A final (too brief) foray into what metrics and data matter for assessing a sentencing system

After our first few weeks of class discussing theories of punishment, you likely recall that we never reached any kind of firm conclusive resolution as to what goals a sentencing system must or should pursue.  For that reason (and others), it should not be a surprise that there is no firm conclusive view of what metrics or data matter most for judging a sentencing system or the criminal justice system more generally.  But this is not for lack of possible options, and here I will list some broad categories and sub-categories for you to consider as possible data points of greatest interest or concern for a sentencing system:

CRIME

ARRESTS

CONVICTIONS

SENTENCES IMPOSED

PRISON, JAIL, SUPERVISION POPULATIONS

RECIDIVISM RATES

CRIMINAL RECORDS AND COLLATERAL CONSEQUENCES

FINANCIAL/SOCIAL COSTS

I could go on and on, but I am sure you get the idea and that you can now reflect a bit on how many different possible sentencing "outputs" could  be a focal point for data collection, review and analysis.  This is the broad topic I am eager for us to cover in our last few classes, and I especially want to highlight that this long list of possibilities does not begin to engages various social justice issues — e.g., should we focus on "output" numbers in any or all of these categories particularly for people of color?  for women?  for juveniles?  for persons with mental illness?  for veterans?

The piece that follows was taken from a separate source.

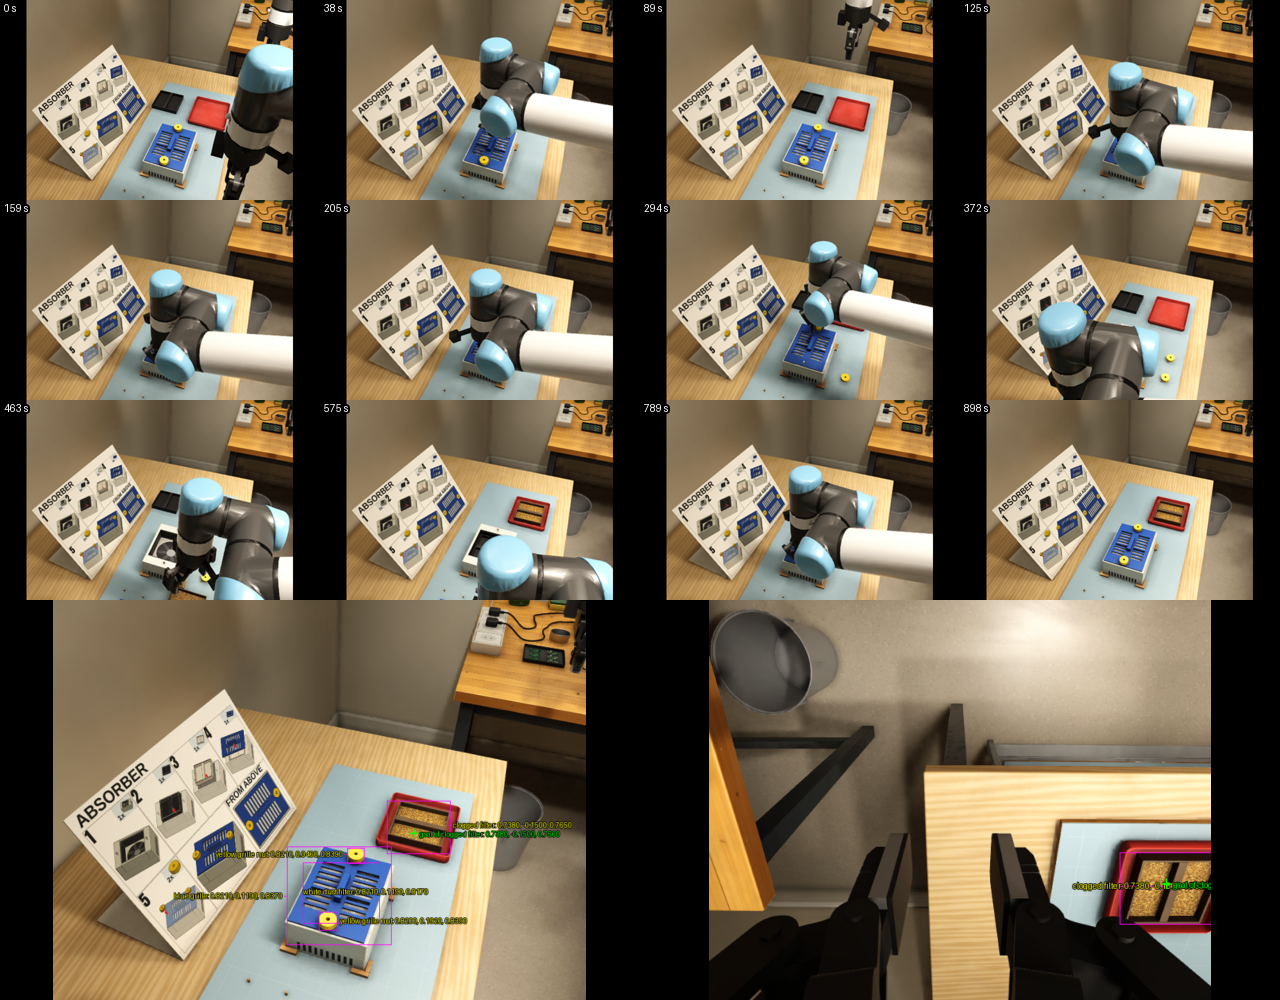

We can perhaps start the discussion here in the comments, but know I will be asking you in our final classes to share your views on these issues through this particular question: What two of three metrics or data points should the incoming Biden Administration give special and sustained attention to in the coming months and years?

November 25, 2020 in Class activities, Data on sentencing, Who decides | Permalink | Comments (4)

November 19, 2020

Reactions to our look behind the robes with federal sentencing judges?

I hope everyone enjoyed as much as I did the Zoom visit today by US District Judge Douglas R. Cole (SD Ohio) and US District Judge Robert W. Pratt (SD Iowa).  This post provides an opportunity to share comments and reactions to what we heard.

November 19, 2020 in Who decides | Permalink | Comments (5)

November 15, 2020

Are there any "offender characteristics" that you think must be considered at sentencing? If so, how?

As we continue digging into the challenging and dynamic topics of offender characteristics at sentencing, I urge you to think about what offender characteristics should or must always be considered at federal sentencing with two particular "whos" in mind: the US Sentencing Commission and US District Judges.  

The challenge for the USSC 

You should closely review Problem 5-4 in the text and the notes that follow (pp. 322-26).  You will see that Congress in the Sentencing Reform Act of 1984 instructed the USSC to consider the "relevance" of various offender factors at sentencing (and only declared a few factors like race and sex and socio-economic status off-limits).  In other words, Congress gave the Sentencing Commission considerable discretion to include various offender factors in guideline calculations, but the USSC has historically deemed nearly all offender factors — such as "disadvantaged upbringing" and "drug or alcohol dependence" and "education and vocational skills" and "employment record" and "family ties and responsibilities" — as either "not relevant" or "not ordinarily relevant" at sentencing.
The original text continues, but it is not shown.